The Fed Is Not Your Friend Right Now
Two-year Treasury yields jumped roughly 9-11 basis points to around 4.13-4.15% after the report dropped, according to Bloomberg and the LA Times. Interest-rate swaps now fully price in a quarter-point hike by year-end.
Translation: the strong jobs number is being used as justification for the Fed to raise borrowing costs. That means higher mortgage rates, higher car loan rates, higher credit card rates. The workers adding jobs in May will feel those increases in their monthly bills by fall.

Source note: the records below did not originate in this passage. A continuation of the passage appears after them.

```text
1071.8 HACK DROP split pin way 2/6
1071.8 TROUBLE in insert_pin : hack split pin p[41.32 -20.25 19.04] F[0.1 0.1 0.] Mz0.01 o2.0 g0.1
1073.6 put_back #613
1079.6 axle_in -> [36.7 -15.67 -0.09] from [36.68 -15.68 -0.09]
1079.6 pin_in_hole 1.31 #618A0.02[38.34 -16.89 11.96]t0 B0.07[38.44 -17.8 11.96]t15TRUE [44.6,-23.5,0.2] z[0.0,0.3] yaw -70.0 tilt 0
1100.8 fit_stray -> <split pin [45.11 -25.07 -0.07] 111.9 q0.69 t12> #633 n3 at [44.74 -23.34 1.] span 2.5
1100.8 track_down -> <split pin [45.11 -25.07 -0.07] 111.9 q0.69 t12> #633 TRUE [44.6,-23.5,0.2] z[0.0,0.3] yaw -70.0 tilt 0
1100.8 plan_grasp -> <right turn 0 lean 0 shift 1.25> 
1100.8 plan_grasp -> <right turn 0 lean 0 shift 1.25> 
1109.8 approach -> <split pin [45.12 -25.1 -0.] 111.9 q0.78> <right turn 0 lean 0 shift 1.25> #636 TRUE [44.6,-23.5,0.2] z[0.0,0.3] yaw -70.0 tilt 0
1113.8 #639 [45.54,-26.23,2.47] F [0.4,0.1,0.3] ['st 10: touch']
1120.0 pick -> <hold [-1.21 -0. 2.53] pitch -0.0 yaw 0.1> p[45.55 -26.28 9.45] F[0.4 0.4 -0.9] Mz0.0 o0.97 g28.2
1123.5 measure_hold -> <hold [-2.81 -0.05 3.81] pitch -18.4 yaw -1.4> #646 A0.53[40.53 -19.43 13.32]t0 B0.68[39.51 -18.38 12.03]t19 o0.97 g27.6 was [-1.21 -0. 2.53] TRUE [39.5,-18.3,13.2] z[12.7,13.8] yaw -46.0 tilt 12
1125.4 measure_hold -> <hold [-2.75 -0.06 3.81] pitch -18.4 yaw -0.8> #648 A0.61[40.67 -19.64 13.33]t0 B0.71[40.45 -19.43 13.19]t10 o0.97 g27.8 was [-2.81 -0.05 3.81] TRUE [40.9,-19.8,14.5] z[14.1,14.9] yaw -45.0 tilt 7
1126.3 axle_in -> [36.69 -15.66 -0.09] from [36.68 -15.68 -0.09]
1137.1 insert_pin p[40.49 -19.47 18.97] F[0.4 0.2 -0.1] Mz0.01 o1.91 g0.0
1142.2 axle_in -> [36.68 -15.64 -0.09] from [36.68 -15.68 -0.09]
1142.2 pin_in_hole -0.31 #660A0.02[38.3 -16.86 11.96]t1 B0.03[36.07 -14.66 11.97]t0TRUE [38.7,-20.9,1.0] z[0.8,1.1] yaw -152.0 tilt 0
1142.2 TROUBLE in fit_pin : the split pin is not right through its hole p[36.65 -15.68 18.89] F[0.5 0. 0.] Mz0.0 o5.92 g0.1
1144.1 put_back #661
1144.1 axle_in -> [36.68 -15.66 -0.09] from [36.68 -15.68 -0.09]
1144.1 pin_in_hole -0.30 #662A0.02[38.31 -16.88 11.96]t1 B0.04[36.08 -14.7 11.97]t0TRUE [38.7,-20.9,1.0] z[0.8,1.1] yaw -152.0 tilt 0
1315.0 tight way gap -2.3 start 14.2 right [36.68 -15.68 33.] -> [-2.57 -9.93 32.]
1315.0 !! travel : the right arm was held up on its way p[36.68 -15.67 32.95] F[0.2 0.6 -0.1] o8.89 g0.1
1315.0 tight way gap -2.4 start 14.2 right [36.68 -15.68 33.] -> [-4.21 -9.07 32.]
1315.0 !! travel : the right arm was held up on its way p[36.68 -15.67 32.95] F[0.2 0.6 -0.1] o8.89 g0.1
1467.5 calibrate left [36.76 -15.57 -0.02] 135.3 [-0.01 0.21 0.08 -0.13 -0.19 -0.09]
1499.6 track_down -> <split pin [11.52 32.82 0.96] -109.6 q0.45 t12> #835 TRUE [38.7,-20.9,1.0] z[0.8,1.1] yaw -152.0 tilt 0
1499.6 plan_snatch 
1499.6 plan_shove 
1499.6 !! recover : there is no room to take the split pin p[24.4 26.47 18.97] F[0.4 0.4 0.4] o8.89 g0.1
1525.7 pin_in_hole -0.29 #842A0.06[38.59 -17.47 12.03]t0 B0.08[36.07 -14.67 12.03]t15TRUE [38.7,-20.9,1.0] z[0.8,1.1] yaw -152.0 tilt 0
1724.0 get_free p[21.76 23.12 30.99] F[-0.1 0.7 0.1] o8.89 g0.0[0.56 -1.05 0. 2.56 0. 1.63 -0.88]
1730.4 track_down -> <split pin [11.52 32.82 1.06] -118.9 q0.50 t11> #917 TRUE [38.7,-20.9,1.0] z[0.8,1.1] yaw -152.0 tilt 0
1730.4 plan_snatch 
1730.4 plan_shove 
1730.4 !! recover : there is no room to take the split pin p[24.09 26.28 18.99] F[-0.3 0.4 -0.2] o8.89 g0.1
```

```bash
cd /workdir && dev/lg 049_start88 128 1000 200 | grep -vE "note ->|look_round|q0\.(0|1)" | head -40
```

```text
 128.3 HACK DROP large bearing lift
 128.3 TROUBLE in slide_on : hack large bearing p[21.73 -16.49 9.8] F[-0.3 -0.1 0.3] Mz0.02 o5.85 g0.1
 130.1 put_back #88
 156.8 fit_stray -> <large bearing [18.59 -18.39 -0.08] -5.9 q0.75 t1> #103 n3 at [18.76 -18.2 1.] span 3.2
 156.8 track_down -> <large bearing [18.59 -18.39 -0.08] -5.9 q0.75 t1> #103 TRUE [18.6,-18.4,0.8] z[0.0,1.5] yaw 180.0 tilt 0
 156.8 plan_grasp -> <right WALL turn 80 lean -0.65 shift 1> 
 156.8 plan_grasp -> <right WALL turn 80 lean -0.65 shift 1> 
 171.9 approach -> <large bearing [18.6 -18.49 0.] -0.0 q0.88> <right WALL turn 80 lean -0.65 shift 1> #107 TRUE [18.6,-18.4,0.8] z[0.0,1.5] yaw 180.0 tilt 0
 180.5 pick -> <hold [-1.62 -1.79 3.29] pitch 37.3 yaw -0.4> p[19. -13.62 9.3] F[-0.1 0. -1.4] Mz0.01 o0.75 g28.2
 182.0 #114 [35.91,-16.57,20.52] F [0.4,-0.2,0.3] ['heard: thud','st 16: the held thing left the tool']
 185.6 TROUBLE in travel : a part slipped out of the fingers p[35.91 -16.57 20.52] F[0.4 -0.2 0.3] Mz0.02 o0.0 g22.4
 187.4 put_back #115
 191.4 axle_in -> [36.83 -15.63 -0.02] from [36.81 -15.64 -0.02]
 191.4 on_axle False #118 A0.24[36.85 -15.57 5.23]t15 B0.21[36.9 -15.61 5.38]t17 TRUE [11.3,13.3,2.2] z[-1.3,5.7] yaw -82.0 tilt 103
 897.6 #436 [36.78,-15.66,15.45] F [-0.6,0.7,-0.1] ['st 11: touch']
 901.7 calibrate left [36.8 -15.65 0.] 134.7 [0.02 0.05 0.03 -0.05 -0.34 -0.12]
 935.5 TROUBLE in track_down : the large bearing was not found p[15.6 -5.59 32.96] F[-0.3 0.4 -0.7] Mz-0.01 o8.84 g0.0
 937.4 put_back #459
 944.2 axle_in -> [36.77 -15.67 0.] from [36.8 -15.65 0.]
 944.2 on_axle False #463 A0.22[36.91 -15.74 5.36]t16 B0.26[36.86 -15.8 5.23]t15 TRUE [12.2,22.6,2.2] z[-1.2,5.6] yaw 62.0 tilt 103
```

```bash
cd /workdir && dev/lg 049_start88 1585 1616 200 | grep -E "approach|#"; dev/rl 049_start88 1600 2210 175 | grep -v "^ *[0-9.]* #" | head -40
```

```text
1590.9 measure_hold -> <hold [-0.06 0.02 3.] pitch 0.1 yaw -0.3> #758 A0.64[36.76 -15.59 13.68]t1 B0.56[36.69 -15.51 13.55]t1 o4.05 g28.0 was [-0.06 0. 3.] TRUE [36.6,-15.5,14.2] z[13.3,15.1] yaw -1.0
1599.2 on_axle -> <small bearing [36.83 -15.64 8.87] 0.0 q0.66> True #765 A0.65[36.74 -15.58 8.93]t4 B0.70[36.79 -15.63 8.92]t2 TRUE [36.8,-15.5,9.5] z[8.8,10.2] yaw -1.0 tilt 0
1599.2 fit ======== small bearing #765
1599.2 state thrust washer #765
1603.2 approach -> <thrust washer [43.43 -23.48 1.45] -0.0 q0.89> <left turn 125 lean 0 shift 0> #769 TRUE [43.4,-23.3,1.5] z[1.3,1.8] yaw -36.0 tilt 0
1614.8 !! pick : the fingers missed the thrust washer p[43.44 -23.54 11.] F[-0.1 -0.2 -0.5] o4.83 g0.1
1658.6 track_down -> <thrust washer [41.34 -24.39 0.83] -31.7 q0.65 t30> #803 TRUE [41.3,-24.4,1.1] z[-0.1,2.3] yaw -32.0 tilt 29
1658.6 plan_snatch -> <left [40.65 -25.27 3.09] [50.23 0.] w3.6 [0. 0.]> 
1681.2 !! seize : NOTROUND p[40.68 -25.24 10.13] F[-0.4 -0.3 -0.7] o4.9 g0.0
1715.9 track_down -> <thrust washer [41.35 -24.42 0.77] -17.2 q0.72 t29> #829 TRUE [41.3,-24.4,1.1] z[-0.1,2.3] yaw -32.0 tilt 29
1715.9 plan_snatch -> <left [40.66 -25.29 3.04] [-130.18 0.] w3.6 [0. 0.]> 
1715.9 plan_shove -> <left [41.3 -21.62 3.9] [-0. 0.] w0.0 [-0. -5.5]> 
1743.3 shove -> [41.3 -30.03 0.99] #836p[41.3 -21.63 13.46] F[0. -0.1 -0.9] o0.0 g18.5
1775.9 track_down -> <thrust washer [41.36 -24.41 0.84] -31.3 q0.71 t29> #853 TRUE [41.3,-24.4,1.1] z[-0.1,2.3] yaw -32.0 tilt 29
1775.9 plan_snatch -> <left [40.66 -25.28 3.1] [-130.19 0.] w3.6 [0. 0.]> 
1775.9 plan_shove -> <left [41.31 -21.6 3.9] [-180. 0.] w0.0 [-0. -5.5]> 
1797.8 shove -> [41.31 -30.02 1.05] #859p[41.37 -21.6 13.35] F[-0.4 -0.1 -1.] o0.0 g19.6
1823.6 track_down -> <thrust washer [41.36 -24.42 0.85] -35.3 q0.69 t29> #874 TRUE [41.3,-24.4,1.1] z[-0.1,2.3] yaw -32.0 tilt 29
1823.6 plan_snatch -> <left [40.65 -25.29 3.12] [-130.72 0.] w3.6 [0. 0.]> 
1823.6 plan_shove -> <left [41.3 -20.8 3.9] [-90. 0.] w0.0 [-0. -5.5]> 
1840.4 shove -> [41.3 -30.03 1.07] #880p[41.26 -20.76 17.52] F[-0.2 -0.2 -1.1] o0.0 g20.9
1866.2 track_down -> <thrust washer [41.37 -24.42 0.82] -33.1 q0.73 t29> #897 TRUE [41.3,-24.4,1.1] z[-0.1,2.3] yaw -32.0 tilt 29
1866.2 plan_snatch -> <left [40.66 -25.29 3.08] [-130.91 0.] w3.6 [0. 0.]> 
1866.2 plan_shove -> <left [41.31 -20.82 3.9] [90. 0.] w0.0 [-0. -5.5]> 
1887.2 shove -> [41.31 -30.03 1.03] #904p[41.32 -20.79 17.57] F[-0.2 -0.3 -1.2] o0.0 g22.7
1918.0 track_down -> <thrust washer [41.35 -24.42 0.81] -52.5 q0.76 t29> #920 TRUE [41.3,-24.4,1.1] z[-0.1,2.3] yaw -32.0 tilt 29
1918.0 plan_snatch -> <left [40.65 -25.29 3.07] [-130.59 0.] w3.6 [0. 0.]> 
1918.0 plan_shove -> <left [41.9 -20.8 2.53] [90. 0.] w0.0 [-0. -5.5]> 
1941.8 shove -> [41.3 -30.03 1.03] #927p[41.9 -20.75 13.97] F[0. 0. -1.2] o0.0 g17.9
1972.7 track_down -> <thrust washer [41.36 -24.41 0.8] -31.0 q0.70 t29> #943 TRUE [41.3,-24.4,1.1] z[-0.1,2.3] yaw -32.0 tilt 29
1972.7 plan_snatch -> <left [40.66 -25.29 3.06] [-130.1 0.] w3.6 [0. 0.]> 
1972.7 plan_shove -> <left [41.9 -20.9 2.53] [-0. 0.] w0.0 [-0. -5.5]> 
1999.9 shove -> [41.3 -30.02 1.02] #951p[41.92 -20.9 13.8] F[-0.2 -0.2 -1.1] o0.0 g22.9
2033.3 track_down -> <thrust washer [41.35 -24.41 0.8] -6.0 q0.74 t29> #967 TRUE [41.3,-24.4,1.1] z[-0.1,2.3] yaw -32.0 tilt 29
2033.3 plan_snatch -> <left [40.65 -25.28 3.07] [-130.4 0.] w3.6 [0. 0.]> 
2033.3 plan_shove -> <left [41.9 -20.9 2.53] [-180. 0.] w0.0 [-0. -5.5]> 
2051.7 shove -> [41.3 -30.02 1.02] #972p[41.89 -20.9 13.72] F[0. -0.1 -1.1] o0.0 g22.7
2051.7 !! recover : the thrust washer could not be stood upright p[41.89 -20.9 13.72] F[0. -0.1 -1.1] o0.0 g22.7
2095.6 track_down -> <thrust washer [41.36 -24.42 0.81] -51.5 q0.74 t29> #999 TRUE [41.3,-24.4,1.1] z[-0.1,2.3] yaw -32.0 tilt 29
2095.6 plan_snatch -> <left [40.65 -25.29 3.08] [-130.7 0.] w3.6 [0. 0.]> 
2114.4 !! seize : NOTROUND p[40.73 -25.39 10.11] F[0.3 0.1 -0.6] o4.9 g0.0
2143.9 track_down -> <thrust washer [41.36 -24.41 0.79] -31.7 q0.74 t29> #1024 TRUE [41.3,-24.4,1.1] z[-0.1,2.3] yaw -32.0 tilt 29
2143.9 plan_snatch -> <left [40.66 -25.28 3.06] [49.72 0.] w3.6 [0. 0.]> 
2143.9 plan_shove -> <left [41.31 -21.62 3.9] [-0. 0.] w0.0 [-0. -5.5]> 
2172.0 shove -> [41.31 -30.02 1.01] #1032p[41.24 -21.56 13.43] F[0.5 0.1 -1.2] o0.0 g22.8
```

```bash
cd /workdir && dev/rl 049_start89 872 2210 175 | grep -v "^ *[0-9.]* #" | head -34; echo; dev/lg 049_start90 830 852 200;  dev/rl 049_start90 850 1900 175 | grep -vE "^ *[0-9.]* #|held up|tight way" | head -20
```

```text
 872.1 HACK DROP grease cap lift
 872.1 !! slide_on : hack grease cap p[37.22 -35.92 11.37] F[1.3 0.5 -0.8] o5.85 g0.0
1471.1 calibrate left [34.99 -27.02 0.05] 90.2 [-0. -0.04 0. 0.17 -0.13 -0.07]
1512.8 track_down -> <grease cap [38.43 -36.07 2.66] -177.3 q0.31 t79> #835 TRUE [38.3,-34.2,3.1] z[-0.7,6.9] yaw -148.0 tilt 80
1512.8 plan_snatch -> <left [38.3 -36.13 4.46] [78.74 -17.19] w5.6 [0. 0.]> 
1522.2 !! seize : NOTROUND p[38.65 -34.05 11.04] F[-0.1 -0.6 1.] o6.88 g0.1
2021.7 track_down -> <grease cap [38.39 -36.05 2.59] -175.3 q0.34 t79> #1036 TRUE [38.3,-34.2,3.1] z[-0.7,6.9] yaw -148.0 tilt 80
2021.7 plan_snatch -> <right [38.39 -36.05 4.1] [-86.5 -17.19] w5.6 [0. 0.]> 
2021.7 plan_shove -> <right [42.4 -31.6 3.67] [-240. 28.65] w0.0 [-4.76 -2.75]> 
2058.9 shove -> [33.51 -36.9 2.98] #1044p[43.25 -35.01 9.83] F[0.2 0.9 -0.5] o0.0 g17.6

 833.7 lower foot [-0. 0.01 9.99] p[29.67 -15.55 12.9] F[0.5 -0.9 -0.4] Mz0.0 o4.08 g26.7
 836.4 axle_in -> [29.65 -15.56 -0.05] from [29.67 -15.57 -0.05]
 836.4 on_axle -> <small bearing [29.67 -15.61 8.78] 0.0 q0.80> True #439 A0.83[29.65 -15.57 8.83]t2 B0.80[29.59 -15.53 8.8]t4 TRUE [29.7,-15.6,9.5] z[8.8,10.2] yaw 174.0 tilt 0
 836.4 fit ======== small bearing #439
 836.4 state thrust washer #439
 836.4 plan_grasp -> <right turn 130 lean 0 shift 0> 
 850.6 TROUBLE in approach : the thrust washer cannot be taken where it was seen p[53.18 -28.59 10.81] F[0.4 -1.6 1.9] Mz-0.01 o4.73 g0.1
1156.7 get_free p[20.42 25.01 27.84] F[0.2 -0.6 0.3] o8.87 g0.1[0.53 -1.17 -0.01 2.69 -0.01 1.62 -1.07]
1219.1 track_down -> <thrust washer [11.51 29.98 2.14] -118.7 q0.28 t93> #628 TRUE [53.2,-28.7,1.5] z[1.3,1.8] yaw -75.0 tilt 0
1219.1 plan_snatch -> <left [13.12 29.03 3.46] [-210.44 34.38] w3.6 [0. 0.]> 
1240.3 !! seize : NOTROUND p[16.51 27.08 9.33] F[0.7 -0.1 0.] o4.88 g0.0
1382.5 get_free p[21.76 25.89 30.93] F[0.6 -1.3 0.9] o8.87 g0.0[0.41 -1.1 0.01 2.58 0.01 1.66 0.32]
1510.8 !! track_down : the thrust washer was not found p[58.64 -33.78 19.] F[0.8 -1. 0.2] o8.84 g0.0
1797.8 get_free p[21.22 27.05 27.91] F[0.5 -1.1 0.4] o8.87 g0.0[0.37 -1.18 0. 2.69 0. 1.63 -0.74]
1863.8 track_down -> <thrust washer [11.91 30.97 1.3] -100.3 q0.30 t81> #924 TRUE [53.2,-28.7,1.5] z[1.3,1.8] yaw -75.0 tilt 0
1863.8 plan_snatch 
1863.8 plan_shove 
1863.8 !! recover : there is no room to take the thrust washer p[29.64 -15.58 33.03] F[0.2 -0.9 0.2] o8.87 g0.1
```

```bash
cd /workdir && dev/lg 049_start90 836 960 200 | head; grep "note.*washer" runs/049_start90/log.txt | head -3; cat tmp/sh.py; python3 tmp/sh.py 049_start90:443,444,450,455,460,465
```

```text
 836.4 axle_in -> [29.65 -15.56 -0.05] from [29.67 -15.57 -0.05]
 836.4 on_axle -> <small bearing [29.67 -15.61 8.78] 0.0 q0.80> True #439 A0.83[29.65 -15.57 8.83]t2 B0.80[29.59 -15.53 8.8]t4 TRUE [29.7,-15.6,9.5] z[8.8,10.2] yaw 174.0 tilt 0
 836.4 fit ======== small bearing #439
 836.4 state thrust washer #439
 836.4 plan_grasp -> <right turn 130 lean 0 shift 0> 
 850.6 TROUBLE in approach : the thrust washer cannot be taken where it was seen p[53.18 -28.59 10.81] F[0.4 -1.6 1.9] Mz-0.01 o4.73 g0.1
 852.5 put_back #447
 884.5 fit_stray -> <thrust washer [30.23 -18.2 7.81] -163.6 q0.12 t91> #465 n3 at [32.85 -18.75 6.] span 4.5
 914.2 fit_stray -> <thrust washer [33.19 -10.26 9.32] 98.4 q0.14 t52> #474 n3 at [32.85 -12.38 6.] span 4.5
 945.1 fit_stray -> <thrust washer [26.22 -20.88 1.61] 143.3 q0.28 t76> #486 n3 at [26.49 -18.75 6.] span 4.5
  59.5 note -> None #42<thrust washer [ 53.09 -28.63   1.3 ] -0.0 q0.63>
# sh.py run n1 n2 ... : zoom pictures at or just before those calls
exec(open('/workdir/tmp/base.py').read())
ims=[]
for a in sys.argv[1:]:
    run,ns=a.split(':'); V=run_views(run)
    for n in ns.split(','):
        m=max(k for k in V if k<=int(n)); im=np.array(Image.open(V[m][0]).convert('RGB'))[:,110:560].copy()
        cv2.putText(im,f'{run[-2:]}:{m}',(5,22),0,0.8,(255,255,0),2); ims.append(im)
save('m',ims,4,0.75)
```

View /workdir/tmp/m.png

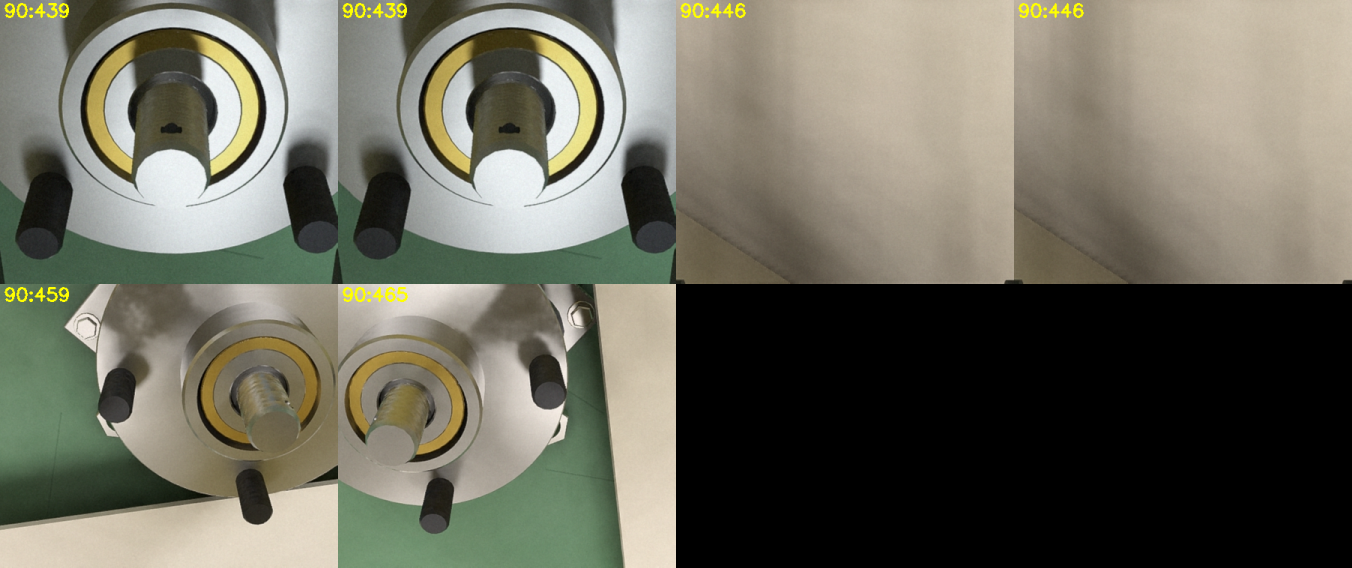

Small business owners are already navigating this. Roberto Torres, co-founder of Blind Tiger Coffee Roasters in the Tampa Bay area — 70 employees across eight locations — told Bloomberg he's expanding despite uncertainty over war-driven price increases. "We're not overly spending," Torres said. "But we do believe that the markets and the economy are strong."
That's the attitude keeping the labor market alive right now. Whether it survives a rate hike is the real question.
What the Numbers Actually Show
Center-left outlets like the LA Times are correctly reporting the facts but framing the strong report as validation of current economic policy. Near-zero job growth for most of last year, a record-low consumer sentiment reading, rising energy prices from the Iran conflict, and a Fed preparing to hike rates doesn't suggest a healthy economy sailing along. It's an economy that had one decent month — partly because a global soccer tournament is about to start.
One strong month after a prolonged slump is not a trend. A rate hike on top of war-driven inflation is a tax on every working American who carries debt.
Watch the June numbers. If the World Cup effect fades and the rate hike hits, this 172,000 will look like a brief sugar high.